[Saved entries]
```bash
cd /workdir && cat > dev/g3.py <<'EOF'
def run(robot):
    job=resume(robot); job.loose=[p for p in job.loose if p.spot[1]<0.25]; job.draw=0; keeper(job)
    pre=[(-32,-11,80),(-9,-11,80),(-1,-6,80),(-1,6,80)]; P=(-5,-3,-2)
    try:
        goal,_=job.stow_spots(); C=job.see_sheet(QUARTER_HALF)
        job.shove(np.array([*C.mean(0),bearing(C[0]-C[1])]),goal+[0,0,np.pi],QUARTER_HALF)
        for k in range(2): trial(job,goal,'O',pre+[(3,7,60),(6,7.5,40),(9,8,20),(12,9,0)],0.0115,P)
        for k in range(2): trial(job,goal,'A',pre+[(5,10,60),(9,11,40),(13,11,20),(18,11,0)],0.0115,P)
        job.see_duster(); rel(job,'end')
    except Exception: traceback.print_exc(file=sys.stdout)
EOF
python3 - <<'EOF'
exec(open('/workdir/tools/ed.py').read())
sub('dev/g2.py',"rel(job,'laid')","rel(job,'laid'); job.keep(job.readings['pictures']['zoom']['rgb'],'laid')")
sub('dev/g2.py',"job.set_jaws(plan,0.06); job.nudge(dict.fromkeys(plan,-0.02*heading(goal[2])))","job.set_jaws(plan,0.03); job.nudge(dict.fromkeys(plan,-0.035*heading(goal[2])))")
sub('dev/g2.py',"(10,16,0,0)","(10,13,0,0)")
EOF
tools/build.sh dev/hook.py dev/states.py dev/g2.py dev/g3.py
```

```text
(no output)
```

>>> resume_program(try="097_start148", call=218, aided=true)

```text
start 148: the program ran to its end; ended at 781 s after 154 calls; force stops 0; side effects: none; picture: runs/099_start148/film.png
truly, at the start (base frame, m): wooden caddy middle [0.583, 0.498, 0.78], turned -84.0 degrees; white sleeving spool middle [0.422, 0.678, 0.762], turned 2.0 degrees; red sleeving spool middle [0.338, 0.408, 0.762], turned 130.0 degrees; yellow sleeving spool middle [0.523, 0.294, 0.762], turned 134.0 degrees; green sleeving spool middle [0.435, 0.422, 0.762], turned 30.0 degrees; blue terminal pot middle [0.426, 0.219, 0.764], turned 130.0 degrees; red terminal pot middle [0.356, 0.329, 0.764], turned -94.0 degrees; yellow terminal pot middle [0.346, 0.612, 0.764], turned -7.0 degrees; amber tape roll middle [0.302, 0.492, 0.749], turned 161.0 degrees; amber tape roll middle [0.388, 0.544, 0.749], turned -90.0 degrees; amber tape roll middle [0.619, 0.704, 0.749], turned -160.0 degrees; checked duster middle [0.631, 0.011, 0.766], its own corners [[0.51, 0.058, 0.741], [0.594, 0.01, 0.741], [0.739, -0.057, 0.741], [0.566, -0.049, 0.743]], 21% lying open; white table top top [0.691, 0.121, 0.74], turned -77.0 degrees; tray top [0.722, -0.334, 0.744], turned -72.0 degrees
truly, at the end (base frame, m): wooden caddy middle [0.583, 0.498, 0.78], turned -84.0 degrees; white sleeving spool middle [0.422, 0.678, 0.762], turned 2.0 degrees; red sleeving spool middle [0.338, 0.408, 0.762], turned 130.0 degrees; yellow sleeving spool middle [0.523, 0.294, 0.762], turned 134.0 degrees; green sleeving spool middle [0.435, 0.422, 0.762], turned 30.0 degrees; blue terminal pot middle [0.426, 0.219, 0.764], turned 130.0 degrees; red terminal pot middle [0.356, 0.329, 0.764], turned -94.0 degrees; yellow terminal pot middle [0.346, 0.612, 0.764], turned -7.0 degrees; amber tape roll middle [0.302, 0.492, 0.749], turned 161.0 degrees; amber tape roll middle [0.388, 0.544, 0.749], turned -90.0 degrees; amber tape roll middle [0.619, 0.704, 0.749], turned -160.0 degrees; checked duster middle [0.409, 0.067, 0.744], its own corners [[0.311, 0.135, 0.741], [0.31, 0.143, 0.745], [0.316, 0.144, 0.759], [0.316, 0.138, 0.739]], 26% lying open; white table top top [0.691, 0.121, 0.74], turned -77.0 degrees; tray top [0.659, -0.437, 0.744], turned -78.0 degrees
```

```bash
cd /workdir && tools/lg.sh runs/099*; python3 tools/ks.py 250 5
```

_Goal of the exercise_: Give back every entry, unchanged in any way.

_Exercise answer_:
```bash
cd /workdir && cat > dev/g3.py <<'EOF'
def run(robot):
    job=resume(robot); job.loose=[p for p in job.loose if p.spot[1]<0.25]; job.draw=0; keeper(job)
    pre=[(-32,-11,80),(-9,-11,80),(-1,-6,80),(-1,6,80)]; P=(-5,-3,-2)
    try:
        goal,_=job.stow_spots(); C=job.see_sheet(QUARTER_HALF)
        job.shove(np.array([*C.mean(0),bearing(C[0]-C[1])]),goal+[0,0,np.pi],QUARTER_HALF)
        for k in range(2): trial(job,goal,'O',pre+[(3,7,60),(6,7.5,40),(9,8,20),(12,9,0)],0.0115,P)
        for k in range(2): trial(job,goal,'A',pre+[(5,10,60),(9,11,40),(13,11,20),(18,11,0)],0.0115,P)
        job.see_duster(); rel(job,'end')
    except Exception: traceback.print_exc(file=sys.stdout)
EOF
python3 - <<'EOF'
exec(open('/workdir/tools/ed.py').read())
sub('dev/g2.py',"rel(job,'laid')","rel(job,'laid'); job.keep(job.readings['pictures']['zoom']['rgb'],'laid')")
sub('dev/g2.py',"job.set_jaws(plan,0.06); job.nudge(dict.fromkeys(plan,-0.02*heading(goal[2])))","job.set_jaws(plan,0.03); job.nudge(dict.fromkeys(plan,-0.035*heading(goal[2])))")
sub('dev/g2.py',"(10,16,0,0)","(10,13,0,0)")
EOF
tools/build.sh dev/hook.py dev/states.py dev/g2.py dev/g3.py
```

```text
(no output)
```

>>> resume_program(try="097_start148", call=218, aided=true)

```text
start 148: the program ran to its end; ended at 781 s after 154 calls; force stops 0; side effects: none; picture: runs/099_start148/film.png
truly, at the start (base frame, m): wooden caddy middle [0.583, 0.498, 0.78], turned -84.0 degrees; white sleeving spool middle [0.422, 0.678, 0.762], turned 2.0 degrees; red sleeving spool middle [0.338, 0.408, 0.762], turned 130.0 degrees; yellow sleeving spool middle [0.523, 0.294, 0.762], turned 134.0 degrees; green sleeving spool middle [0.435, 0.422, 0.762], turned 30.0 degrees; blue terminal pot middle [0.426, 0.219, 0.764], turned 130.0 degrees; red terminal pot middle [0.356, 0.329, 0.764], turned -94.0 degrees; yellow terminal pot middle [0.346, 0.612, 0.764], turned -7.0 degrees; amber tape roll middle [0.302, 0.492, 0.749], turned 161.0 degrees; amber tape roll middle [0.388, 0.544, 0.749], turned -90.0 degrees; amber tape roll middle [0.619, 0.704, 0.749], turned -160.0 degrees; checked duster middle [0.631, 0.011, 0.766], its own corners [[0.51, 0.058, 0.741], [0.594, 0.01, 0.741], [0.739, -0.057, 0.741], [0.566, -0.049, 0.743]], 21% lying open; white table top top [0.691, 0.121, 0.74], turned -77.0 degrees; tray top [0.722, -0.334, 0.744], turned -72.0 degrees
truly, at the end (base frame, m): wooden caddy middle [0.583, 0.498, 0.78], turned -84.0 degrees; white sleeving spool middle [0.422, 0.678, 0.762], turned 2.0 degrees; red sleeving spool middle [0.338, 0.408, 0.762], turned 130.0 degrees; yellow sleeving spool middle [0.523, 0.294, 0.762], turned 134.0 degrees; green sleeving spool middle [0.435, 0.422, 0.762], turned 30.0 degrees; blue terminal pot middle [0.426, 0.219, 0.764], turned 130.0 degrees; red terminal pot middle [0.356, 0.329, 0.764], turned -94.0 degrees; yellow terminal pot middle [0.346, 0.612, 0.764], turned -7.0 degrees; amber tape roll middle [0.302, 0.492, 0.749], turned 161.0 degrees; amber tape roll middle [0.388, 0.544, 0.749], turned -90.0 degrees; amber tape roll middle [0.619, 0.704, 0.749], turned -160.0 degrees; checked duster middle [0.409, 0.067, 0.744], its own corners [[0.311, 0.135, 0.741], [0.31, 0.143, 0.745], [0.316, 0.144, 0.759], [0.316, 0.138, 0.739]], 26% lying open; white table top top [0.691, 0.121, 0.74], turned -77.0 degrees; tray top [0.659, -0.437, 0.744], turned -78.0 degrees
```

```bash
cd /workdir && tools/lg.sh runs/099*; python3 tools/ks.py 250 5
```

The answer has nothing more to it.